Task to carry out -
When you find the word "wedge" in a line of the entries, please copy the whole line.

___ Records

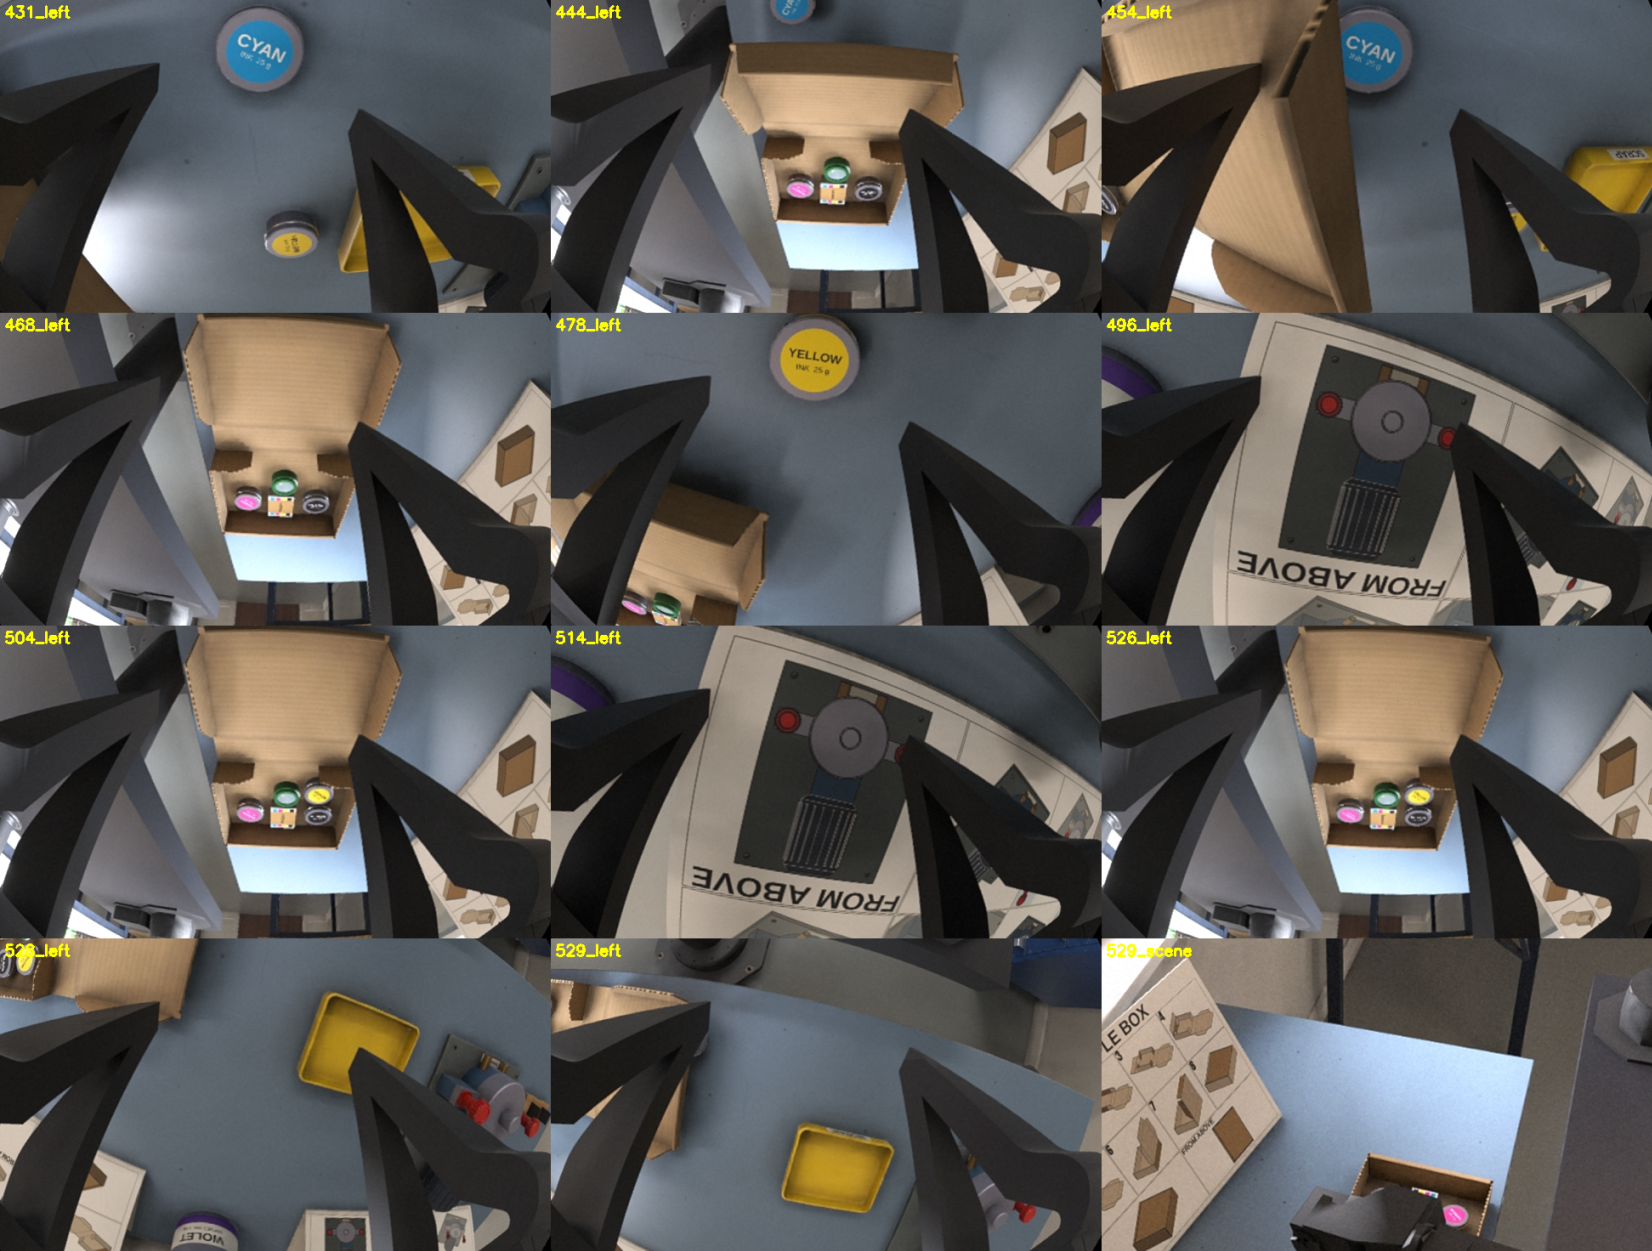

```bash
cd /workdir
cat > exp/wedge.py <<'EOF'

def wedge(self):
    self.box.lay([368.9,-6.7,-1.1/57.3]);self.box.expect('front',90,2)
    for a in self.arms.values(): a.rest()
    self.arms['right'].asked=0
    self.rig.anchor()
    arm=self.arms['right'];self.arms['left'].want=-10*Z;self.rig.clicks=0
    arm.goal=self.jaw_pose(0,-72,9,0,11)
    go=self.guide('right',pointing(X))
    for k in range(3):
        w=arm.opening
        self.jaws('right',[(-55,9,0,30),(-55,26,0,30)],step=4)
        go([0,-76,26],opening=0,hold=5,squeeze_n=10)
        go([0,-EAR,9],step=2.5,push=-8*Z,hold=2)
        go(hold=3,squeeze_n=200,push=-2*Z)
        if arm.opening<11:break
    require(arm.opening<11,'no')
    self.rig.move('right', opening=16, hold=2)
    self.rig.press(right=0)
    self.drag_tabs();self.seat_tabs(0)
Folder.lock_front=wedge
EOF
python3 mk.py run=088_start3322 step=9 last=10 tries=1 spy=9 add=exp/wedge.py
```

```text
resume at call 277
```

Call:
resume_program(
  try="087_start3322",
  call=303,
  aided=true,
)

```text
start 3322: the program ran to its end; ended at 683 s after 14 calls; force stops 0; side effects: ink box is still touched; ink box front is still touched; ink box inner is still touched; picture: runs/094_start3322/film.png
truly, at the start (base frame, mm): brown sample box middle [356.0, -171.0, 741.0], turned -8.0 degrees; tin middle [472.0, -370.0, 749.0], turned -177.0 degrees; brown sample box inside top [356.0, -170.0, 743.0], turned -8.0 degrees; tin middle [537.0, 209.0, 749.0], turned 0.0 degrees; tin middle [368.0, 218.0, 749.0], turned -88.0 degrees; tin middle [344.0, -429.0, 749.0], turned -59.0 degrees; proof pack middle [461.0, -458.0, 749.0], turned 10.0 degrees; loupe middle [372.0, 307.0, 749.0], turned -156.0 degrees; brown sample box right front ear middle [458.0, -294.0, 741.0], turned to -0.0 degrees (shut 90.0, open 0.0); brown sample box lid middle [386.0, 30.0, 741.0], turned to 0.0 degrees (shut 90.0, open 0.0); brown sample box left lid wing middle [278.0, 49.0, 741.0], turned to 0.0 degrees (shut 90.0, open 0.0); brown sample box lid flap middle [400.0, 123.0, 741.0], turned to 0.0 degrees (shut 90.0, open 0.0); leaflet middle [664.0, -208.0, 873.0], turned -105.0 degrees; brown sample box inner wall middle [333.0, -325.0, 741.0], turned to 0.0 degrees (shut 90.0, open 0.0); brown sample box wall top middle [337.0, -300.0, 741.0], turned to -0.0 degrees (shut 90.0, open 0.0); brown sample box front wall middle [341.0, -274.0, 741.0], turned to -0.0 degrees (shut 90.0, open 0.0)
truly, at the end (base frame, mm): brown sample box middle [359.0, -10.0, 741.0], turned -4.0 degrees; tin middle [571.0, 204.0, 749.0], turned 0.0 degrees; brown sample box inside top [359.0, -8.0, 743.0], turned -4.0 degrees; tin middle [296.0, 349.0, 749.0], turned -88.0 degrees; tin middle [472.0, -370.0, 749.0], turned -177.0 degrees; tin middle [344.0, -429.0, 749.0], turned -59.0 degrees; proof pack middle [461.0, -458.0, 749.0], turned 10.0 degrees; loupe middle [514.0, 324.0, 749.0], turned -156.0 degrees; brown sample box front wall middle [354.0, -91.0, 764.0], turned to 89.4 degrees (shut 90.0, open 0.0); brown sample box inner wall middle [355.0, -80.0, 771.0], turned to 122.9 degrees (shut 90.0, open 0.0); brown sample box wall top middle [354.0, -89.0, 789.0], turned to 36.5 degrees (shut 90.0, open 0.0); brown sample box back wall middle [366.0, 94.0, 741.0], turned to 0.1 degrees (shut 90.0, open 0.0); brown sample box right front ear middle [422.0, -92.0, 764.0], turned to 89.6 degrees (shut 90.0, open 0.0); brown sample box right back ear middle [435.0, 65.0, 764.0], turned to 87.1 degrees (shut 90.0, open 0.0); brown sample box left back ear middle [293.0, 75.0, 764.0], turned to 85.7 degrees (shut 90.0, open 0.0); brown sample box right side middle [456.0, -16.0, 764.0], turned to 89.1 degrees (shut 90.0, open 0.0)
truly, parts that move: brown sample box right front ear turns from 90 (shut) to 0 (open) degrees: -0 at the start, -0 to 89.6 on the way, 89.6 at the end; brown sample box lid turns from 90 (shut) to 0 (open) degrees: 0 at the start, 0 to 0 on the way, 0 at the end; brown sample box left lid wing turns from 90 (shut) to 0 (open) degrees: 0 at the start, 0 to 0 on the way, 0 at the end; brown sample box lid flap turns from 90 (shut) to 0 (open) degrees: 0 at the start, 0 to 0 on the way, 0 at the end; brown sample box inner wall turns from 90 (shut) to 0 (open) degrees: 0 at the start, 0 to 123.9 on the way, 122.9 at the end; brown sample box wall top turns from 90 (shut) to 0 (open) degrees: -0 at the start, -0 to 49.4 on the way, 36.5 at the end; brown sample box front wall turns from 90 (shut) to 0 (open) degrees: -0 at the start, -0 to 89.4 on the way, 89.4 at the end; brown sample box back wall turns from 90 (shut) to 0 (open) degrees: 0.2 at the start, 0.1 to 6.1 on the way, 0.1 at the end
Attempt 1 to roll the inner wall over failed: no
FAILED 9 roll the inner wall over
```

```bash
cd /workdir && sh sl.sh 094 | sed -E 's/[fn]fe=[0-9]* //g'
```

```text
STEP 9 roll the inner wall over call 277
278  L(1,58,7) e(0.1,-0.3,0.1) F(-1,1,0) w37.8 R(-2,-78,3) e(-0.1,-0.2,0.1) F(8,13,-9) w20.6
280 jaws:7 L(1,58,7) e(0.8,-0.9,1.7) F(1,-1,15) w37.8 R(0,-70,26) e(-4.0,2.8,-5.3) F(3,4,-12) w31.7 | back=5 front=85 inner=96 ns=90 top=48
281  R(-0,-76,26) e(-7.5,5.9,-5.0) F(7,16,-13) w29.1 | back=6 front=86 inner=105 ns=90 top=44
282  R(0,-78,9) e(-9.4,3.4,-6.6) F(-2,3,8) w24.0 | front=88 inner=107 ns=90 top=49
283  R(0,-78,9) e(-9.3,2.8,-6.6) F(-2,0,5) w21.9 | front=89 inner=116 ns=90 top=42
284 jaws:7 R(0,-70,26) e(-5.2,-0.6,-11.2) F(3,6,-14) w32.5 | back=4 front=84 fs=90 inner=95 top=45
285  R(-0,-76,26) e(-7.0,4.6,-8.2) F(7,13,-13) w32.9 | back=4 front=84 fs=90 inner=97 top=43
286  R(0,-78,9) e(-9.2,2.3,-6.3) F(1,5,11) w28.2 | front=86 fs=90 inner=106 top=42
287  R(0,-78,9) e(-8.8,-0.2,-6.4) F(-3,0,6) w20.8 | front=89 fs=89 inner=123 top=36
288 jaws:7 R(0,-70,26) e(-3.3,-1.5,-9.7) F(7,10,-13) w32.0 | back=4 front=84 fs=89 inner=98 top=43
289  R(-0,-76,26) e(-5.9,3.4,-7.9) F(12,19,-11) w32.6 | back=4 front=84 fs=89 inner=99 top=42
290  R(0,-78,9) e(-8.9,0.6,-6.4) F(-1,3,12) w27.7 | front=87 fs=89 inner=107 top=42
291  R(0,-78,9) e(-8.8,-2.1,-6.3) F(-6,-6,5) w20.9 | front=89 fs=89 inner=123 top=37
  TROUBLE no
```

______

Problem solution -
cat > exp/wedge.py <<'EOF'
def wedge(self):
Folder.lock_front=wedge
python3 mk.py run=088_start3322 step=9 last=10 tries=1 spy=9 add=exp/wedge.py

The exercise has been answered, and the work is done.